An inscription on the reverse of the 11 x 9.75in (28 x 25cm) oil painting, however, stated that the subject was Samuel Taylor Coleridge (1772-1834), the great Romantic poet who wrote The Rime of the Ancient Mariner and Kubla Khan, and attributed the portrait to the relatively obscure artist William Shuter (fl.1771-1798).

It added that it was painted at Nether Stowey in Somerset.

The young poet, his wife Sara and their baby son lived in a rented cottage at Nether Stowey between 1797-1800, a location where he wrote some of his most famous works. Interestingly, the sitter is shown holding a book inscribed Hartley, which may refer to Coleridge’s favourite philosopher, David Hartley, or perhaps may be reference to his son who was born in 1796 and named Hartley.

Engraving connection

On researching the work, the auction house linked the image to an engraved portrait of the poet by William Holl (1771-1838) which was later used as the frontispiece for Edward Moxon’s 1852 edition of the works of Coleridge. Copies of this engraving are held in the collections of the National Portrait Gallery and the Scottish Portrait Gallery but the whereabouts of the original picture on which the engraving was based was unknown.

Helping to build a case that this painting at Wotton was indeed that original was the fact that it appeared to be a companion piece to a portrait of William Wordsworth also by Shuter and now in the collection of the Cornell University Library in the US. While Wordsworth moved to Holford in 1797, just four miles away from Coleridge's cottage, both portraits are in a similar format and depict their respective subjects sitting on the same type of chair.

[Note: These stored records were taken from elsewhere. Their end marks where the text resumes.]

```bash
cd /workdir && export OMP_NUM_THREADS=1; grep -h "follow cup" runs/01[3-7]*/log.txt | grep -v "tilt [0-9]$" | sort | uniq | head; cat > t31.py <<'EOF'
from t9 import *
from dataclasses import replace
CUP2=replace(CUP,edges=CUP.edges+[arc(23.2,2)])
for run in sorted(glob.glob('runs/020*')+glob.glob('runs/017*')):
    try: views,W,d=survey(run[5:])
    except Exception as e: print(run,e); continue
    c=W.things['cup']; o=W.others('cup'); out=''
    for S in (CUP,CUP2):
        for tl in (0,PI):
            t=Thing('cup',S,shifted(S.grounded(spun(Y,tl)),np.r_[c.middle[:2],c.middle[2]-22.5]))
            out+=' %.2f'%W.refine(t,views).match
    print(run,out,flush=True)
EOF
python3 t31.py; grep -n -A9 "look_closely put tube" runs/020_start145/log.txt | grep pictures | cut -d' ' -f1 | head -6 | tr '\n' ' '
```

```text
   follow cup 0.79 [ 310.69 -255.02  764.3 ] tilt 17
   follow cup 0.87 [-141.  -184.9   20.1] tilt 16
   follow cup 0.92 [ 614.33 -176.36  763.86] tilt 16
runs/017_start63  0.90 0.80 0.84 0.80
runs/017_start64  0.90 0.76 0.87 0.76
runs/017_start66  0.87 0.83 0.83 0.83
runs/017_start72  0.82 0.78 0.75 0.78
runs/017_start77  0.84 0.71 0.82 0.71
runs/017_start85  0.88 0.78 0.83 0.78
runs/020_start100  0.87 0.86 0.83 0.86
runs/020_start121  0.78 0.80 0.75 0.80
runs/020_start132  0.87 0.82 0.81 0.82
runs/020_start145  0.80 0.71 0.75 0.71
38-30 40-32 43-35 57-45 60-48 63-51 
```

Furthermore, the inscriptions on the reverse of the portrait were written in 1873 by Richard Poole King, who had inherited the portrait from his uncle, Thomas Poole, in 1837. The latter was Coleridge's friend and benefactor and owned the cottage at Nether Stowey where he stayed.

Indeed, Coleridge's wife Sara and their baby son Hartley were left in the care of Thomas Poole when he and Wordsworth departed on their tour of Germany and it is possible that this portrait was presented to Thomas in gratitude for his support.

Auction record

Before this sale at Wotton, Shuter had little track record at auction.

No work attributed to the artist had made more than £3500 (the sum fetched by a portrait of John and Mary Gallopp at Christie's South Kensington in 1999) and the fact that the most of the dozen or so attributed works that have emerged previously have sold in the low to mid hundreds no doubt led to the £500-1000 estimate here.

At the auction on July 23-24, the portrait drew interest online, on the phone and in the saleroom itself. After a tense and prolonged bidding battle, it was knocked down to a UK private buyer in the room at £51,000 (plus 18.6% buyer’s premium), generating a round of applause.

The auction house said it was “delighted that a missing piece of British literary history has passed through their hands”.